Cornices as airy as meringue jutted over voids a mile deep. The vertical ice walls were as crumbly as a bucket of ice-cubes half-thawed, then refrozen. They led to ridges so narrow and so steep on both sides that straddling was the easiest solution. At times the pain and loneliness overwhelmed him and he broke down and cried.

After eighty-one days of exhausting, extremely hazardous climbing, Waterman reached the 14,573-foot summit of Hunter, which rises in the Alaska Range immediately south of Denali. Another nine weeks were required to make the only slightly less harrowing descent; in total Waterman spent 145 days alone on the mountain. When he got back to civilization, flat broke, he borrowed twenty dollars from Cliff Hudson, the bush pilot who’d flown him out of the mountains, and returned to Fairbanks, where the only work he could find was washing dishes.

Waterman was nevertheless hailed as a hero by the small fraternity of Fairbanks climbers. He gave a public slide show of the Hunter ascent that Brady calls “unforgettable. It was an incredible performance, completely uninhibited. He poured out all his thoughts and feelings, his fear of failure, his fear of death. It was like you were there with him.” In the months following the epic deed, though, Waterman discovered that instead of putting his demons to rest, success had merely agitated them.

Waterman’s mind began to unravel. “John was very self-critical, always analyzing himself,” Brady recalls. “And he’d always been kind of compulsive. He used to carry around a stack of clipboards and notepads. He’d take copious notes, creating a complete record of everything he did during the course of each day. I remember running into him once in downtown Fairbanks. As I walked up, he got out a clipboard, logged in the time he saw me and recorded what our conversation was about-which wasn’t much at all. His notes on our meeting were three or four pages down, behind all the other stuff he’d already scribbled that day. Somewhere he must have had piles and piles and piles of notes like that, which I’m sure would have made sense to no one except John.”

Soon thereafter Waterman ran for the local school board on a platform promoting unrestricted sex for students and the legalization of hallucinogenic drugs. He lost the election, to nobody’s surprise save his own, but immediately launched another political campaign, this time for the presidency of the United States. He ran under the banner of the Feed-the-Starving Party, the main priority of which was to ensure that nobody on the planet died of hunger.

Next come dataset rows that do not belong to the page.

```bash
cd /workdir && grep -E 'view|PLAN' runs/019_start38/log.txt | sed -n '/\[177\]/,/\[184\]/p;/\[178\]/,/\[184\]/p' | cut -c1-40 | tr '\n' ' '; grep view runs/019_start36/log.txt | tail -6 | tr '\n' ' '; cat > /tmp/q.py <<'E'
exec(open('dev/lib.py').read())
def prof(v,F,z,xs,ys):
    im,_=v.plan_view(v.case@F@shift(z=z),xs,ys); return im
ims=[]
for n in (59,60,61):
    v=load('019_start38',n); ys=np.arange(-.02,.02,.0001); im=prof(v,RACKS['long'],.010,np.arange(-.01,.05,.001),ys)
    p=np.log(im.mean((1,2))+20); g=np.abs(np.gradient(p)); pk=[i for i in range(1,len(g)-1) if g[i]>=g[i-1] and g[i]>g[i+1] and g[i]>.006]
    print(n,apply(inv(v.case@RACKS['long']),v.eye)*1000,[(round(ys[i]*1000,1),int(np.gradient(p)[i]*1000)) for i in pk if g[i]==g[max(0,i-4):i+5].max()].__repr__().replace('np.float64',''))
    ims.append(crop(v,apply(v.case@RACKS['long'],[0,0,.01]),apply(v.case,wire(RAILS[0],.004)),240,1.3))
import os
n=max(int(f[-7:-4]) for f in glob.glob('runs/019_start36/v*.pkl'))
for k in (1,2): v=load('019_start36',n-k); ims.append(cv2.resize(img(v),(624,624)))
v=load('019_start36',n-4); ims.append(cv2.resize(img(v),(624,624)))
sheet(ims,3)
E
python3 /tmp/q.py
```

To publicize his campaign, he laid plans to make a solo ascent of the south face of Denali, the mountain’s steepest aspect, in winter, with a minimum of food. He wanted to underscore the waste and immorality of the standard American diet. As part of his training regimen for the climb, he immersed himself in bathtubs filled with ice.

Waterman flew to the Kahiltna Glacier in December 1979 to begin the ascent but called it off after only fourteen days. “Take me home,” he reportedly told his bush pilot. “I don’t want to die.” Two months later, however, he prepared for a second attempt. But in Talkeetna, a village south of Denali that is the point of embarkation for most mountaineering expeditions into the Alaska Range, the cabin he was staying in caught fire and burned to rubble, incinerating both his equipment and the voluminous accumulation of notes, poetry, and personal journals that he regarded as his life’s work.